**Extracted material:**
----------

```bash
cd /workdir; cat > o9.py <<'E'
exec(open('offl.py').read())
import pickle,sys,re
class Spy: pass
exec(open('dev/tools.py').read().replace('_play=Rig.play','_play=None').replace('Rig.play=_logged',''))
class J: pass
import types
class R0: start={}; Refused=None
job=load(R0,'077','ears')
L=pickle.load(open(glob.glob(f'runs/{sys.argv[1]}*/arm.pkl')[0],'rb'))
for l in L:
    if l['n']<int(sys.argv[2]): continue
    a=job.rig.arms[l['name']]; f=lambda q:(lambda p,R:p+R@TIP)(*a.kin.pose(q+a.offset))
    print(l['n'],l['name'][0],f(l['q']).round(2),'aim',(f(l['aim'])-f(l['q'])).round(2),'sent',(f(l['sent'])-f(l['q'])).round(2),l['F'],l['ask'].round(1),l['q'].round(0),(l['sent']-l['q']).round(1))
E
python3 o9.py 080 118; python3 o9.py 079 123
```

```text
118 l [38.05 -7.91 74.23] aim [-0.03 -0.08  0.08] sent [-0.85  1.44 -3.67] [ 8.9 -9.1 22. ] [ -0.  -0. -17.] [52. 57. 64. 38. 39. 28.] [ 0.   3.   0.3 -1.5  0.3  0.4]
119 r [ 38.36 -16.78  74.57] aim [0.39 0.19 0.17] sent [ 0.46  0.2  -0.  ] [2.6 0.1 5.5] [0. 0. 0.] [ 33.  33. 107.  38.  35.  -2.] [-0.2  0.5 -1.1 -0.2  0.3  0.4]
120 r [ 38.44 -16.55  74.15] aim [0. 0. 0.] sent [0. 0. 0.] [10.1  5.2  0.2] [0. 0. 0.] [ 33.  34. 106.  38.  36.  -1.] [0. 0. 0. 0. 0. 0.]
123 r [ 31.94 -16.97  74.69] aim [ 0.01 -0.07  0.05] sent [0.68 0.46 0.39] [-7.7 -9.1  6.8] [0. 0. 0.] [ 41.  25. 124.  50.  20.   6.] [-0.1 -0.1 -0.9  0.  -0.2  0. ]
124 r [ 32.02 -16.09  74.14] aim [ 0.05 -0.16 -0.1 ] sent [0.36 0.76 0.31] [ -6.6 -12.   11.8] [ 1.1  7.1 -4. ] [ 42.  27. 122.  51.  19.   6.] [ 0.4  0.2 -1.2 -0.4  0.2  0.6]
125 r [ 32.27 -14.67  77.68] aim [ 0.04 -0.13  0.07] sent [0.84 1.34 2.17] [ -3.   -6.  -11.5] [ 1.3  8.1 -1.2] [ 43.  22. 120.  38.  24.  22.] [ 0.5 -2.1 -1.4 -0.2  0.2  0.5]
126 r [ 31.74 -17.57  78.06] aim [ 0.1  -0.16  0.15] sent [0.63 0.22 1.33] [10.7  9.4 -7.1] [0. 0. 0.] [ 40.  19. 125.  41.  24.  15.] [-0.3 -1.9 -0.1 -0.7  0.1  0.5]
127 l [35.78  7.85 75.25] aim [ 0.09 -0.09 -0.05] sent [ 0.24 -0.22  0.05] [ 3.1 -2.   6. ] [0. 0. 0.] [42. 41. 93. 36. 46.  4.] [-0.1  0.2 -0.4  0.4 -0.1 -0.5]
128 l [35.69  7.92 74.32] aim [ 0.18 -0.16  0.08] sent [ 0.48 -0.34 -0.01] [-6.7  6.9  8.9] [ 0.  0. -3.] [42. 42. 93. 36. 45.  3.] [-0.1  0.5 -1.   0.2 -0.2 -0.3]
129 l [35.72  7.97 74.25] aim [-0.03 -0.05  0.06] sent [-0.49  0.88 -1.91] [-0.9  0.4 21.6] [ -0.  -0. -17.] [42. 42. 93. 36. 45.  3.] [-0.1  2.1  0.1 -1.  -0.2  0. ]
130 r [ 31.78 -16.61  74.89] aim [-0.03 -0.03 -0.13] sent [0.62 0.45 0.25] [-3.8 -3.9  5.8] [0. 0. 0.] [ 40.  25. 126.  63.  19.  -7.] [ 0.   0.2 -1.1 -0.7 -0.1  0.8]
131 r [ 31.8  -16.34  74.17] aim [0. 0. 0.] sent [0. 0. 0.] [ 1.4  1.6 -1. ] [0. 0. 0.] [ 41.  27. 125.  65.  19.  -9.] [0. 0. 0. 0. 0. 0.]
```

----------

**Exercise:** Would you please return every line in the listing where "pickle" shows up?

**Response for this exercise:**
import pickle,sys,re
L=pickle.load(open(glob.glob(f'runs/{sys.argv[1]}*/arm.pkl')[0],'rb'))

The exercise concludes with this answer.